The last thing you would expect to see when flying into Beijing on a cargo plane is a gold medalist in a war medicine class, but that is what happened to one United States soldier preparing for his medal presentation at the Beijing Olympics.
The soldier, Lance Cpl. Matthew Badger, was coming back home from an intensive rehabilitation session when a plume of smoke erupted over his home. The United States Army Medical Brigade in Baghdad sent him to the hospital in Beijing to treat his “freaking out reaction” from seeing this particular photo while visiting his sick friend, Sgt. Andrew Job.
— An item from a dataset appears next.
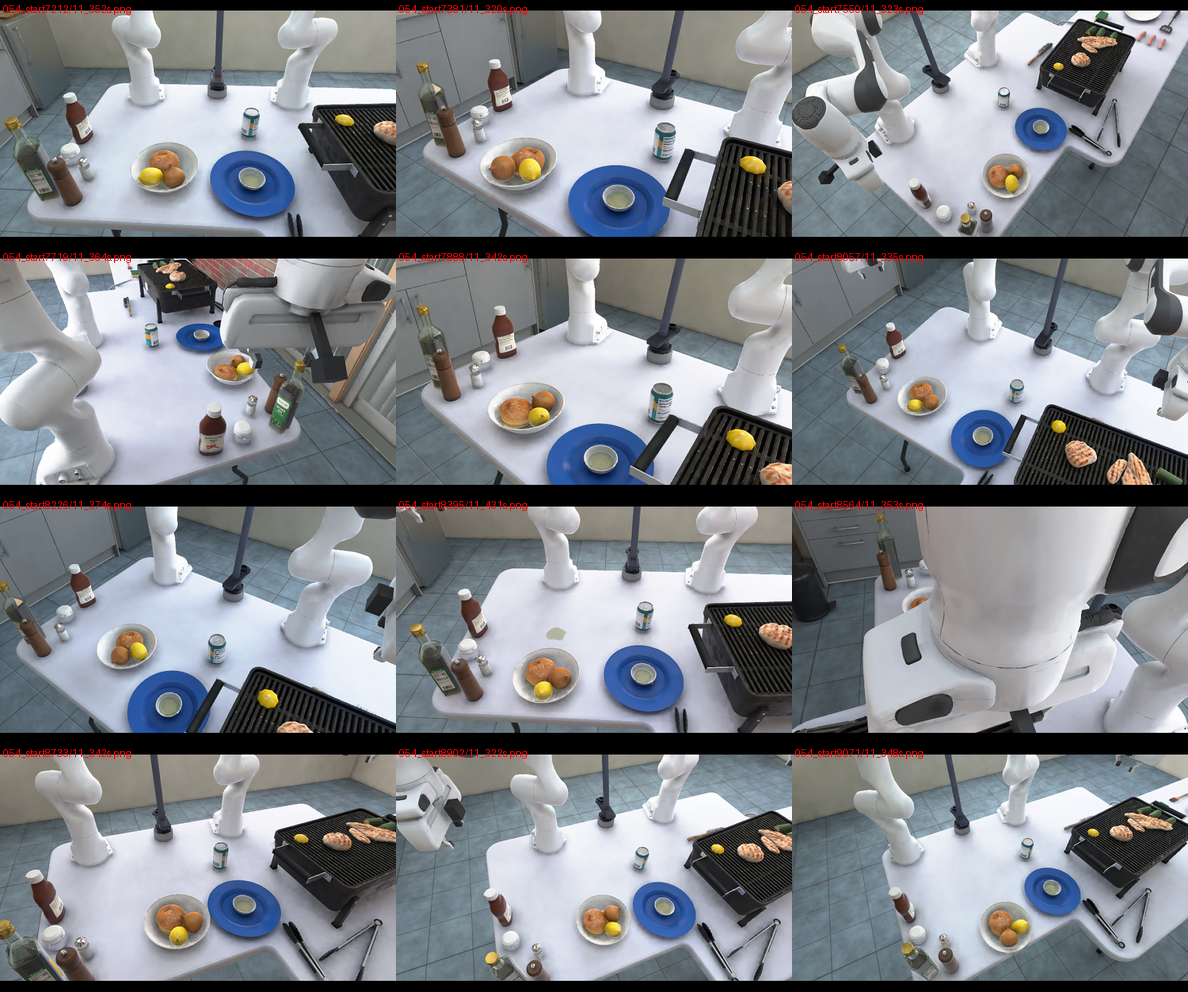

Upon arriving in Beijing, Badger was rushed into the terminal by medics.
“He received some epidural from the head trauma, tetanus shots, and chest X-rays, but his uncle, Mark Badger, says his uncle was shocked when the flight attendants told him he had to fly on a cargo plane back to the States.”
Upon his arrival in the United States, Badger was informed his gold medal was confiscated from him by the United States Army.
“At the point I flew home I put the medal away,” Badger said. “But since then I’ve asked for it. They gave me some paperwork as if they were planning to release it. But no one has actually called me or indicated that I can have it. I’m hoping that if I get back to the U.S. by April or May I will have a conversation with someone in the United States Army who will be able to tell me exactly what is going on. It is just so frustrating.”
While returning to the United States, soldiers from the 106th Medical Brigade were sent to film Badger’s recovery. In his rehabilitation program he was listening to a lot of Creedence Clearwater Revival’s “Bad Moon Rising.”
“It was, to me, all for the team. The band is amazing,” Badger said. “And, you know, it all sounds pretty patriotic and pretty awesome but there was a lot of (fear for the soldiers and public health officials), there was uncertainty about what might happen to the medics who were bringing him home. But, at the end of the day they did the right thing. I couldn’t really be prouder of the team, the medic and the medics for what they did and still for their reactions.”